Dikabarkan, ibu balita tersebut mengalami gangguan mental dan sang ayah menderita masalah pernapasan, yaitu TBC.
Selain itu, keluarga Raya juga tidak memiliki Kartu Keluarga (KK) dan pendaftaran BPJS Kesehatan. Alhasil, Raya kesulitan mendapatkan akses layanan kesehatan.
Baca juga: Dedi Mulyadi: Kemerdekaan Harus Jadi Fondasi Pembangunan di Jawa Barat
Sementara itu, karena penyakit yang dideritanya, balita Raya meninggal dunia pada 22 Juli 2025 lalu.
Dedi Mulyadi Berdukacita dan Kecewa
Atas meninggalnya balita Raya, Kang Dedi Mulyadi (KDM) pun mengungkapkan rasa dukacita, kekecewaan, hingga permohonan maaf via Instagram @dedimulyasi71, Rabu (20/8/2025).
"Saya menyampaikan prihatin dan rasa kecewa yang sangat dalam serta permohonan maaf atas meninggalnya seorang balita dan dalam tubuhnya dipenuhi cacing," kata Dedi Mulyadi, dikutip melalui akun instagram-nya, Rabu (20/8/2025).
Dalam unggahannya, Dedi Mulyadi menjelaskan, bahwa balita tersebut terbiasa beraktivitas di kolong rumah bersama ayam dan kotoran.
Diduga, tangan balita itu tidak pernah dicuci dan mulutnya kemasukan cacing. Tak ayal, kejadian itu membuat Raya menderita cacingan akut.
Baca juga: Dedi Mulyadi: 100 Persen Tolak Keramba Jaring Apung di Pangandaran
"Dia sejak balita terbiasa di kolong rumah dan di kolong rumah itu bersatu dengan ayam dan kotoran, sehingga dimungkinkan dia seringkali tangannya tidak pernah dicuci kemudian mulutnya kemasukan cacing, sehingga menimbulkan cacingan yang akut," ucap Dedi Mulyadi.

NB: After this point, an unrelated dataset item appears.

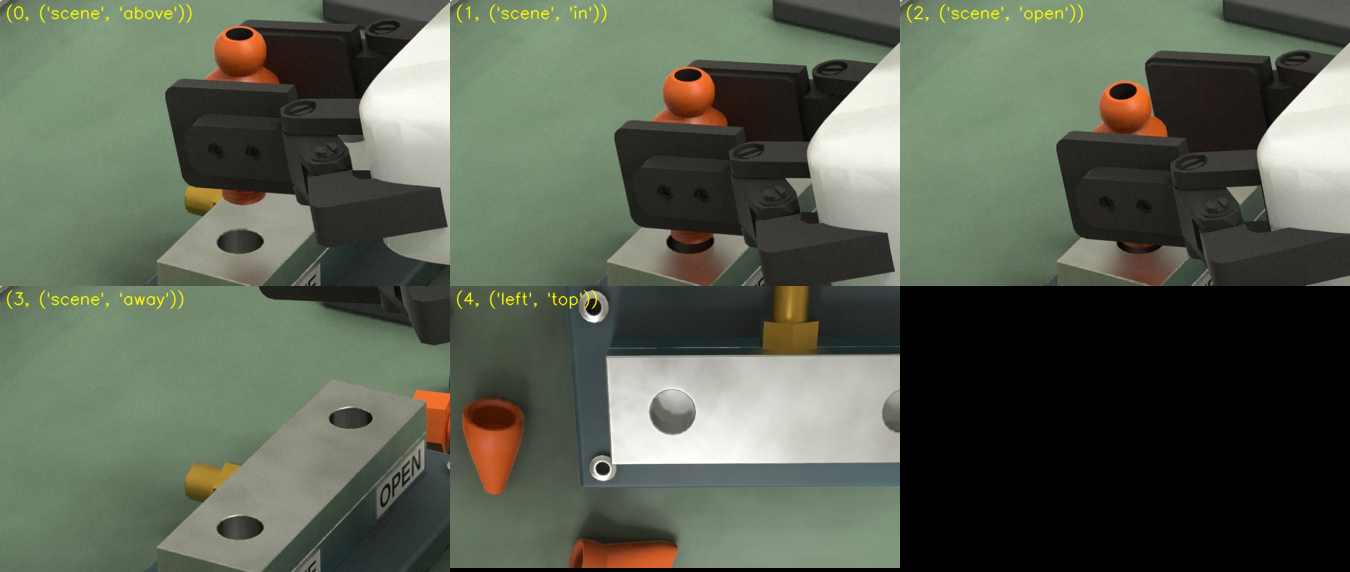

Pemerintah Provinsi (Pemprov) Jabar disebutkannya telah mengirim tim untuk mengangkut keluarga balita Raya untuk dapat perawatan medis.
"Hari ini kami sudah mengirim tim untuk mengangkut seluruh keluarga tersebut agar keluarganya juga dirawat karena menderita penyakit TBC," jelas Dedi Mulyadi.
Selain itu, Dedi Mulyadi juga memberikan sanksi dengan menghentikan sementara dana desa bagi Desa Cianaga, Kabandungan, Sukabumi, atas kejadian ini.
Pasalnya, perangkat Desa Cianaga dinilai lalai dalam mengurus warganya yang berujung pada kematian balita Raya.
“Fungsi-fungsi pokok pergerakan PKK, posyandu, dan kebidanannya tidak berjalan. Sanksi akan kami berikan pada siapapun dan daerah manapun yang terbukti tidak memberikan perhatian kepada masyarakat,” tegas KDM.
“Jangan abai, jangan ribut ketika peristiwanya terjadi. Salam hormat untuk semua, semoga kami bisa bekerja dengan baik,” pungkasnya.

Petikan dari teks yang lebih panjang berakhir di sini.